Adam and Eve are two different people and have different experiences of the world. And sure enough this help mate and Adam eat of this fruit and that limit is breached. So with eating this fruit they also breach an absolute understanding of what is “good”. There is no longer the absolute of  truth and false, but rather relative categories of good and bad. Their eating of the fruit simultaneously gave birth to human mortality and human morality.

This brings to mind one of favorite and shortest TED talks. This talk is given by Damon Horowitz who teaches philosophy through the Prison University Project, bringing college-level classes to inmates of San Quentin State Prison. In this powerful short talk, he tells the story of an encounter with right, wrong, good, and bad that quickly gets personal. Please take the two minutes to watch this ( it is worth it and you will thank me):

In light of this talk we can see the direct line from Adam and Eve’s expulsion from the Garden of Eden to the Mark of Cain. In many ways we all bear the burden of having to work to reestablish what is “good” in the world.  As Horowitz says, “But we are not here to trade opinions, everyone has an opinion.
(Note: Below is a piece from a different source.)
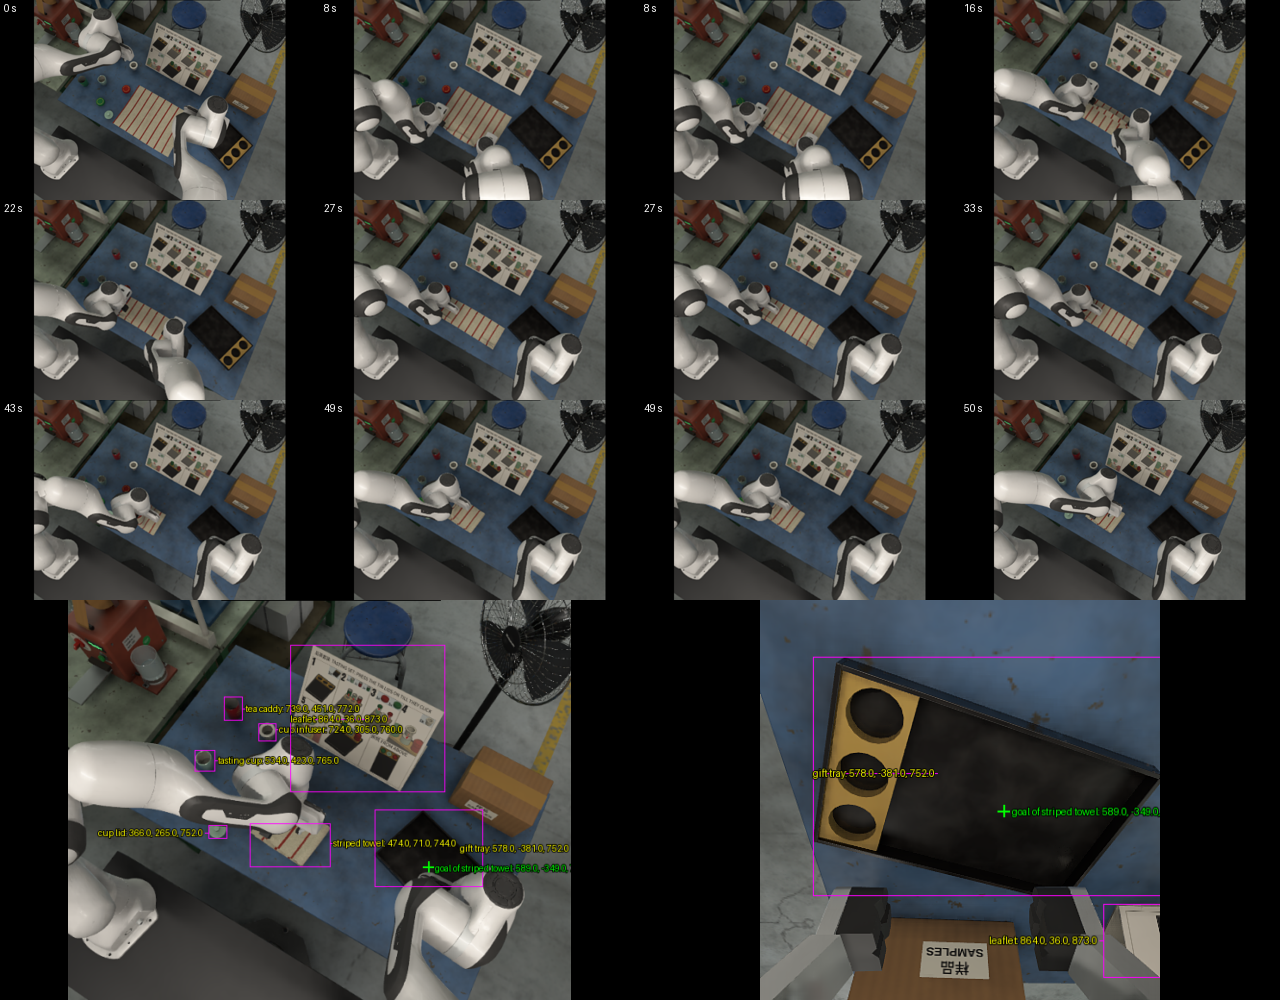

We are here for knowledge. Our enemy is thoughtlessness. This is philosophy.” His argument is beautiful in its simplicity. The project of philosophy is to help us turn or return to truth. In living the examined life we can reenter the Garden ( the always already there) unmarked by society. Tony and Horowitz discovered this in prison, a place in which the prisoner is locked in. It is our task to return to Eden a place from which we have been locked out. As we are starting off this new year, I want to echo Tony and Damon Horowitz’s words,” Let’s do this.” Who is in?

Big Word Theory

Here is a  short word on creation for Bereishit, this last week’s Torah portion. There we read, “And God said: ‘Let there be light.’ And there was light. ” (Genesis 1:3) Time and again throughout the story of creation we read how the spoken word creates. It is hard to conceptualize how this worked. How could sound cause matter to come into existence?

According to my simplistic understanding of the Big Bang Theory this is exactly what happened. Reality as we know it started with a huge noise with the expansion of matter. So far beyond and before any notions of logos, there was the first sound. From the sound of a pin dropping to Beethoven’s 9th that sound of creation has been in the background.  It is hard to conceptualize this inaudible sound like that.

It might be easier to visualize it. So we turn our attention to  cymatics, the study of visible sound and vibration. Typically the surface of a plate or something  is vibrated and different patterns emerge depending on the geometry of the plate and the driving frequency. Take a look at this short TED talk, it will explain a lot.

Visualizing sound gives us insight into the very nature of existence. It is no surprise that revelation at Sinai was described as seeing the sound of thunder (Exodus 20:15). The experience of synesthesia seems essential to the human experience. This experience itself might be the link between the Big Bang Theory, the Divine utterance that caused creation, the revelation of the Torah,  and the  image I see every morning when Emunah, our 2-year-old wakes me before dawn. Even though it is dark out, it is quite a sight. I feel blessed to be part of that world that she is creating with her uttering the word Abba.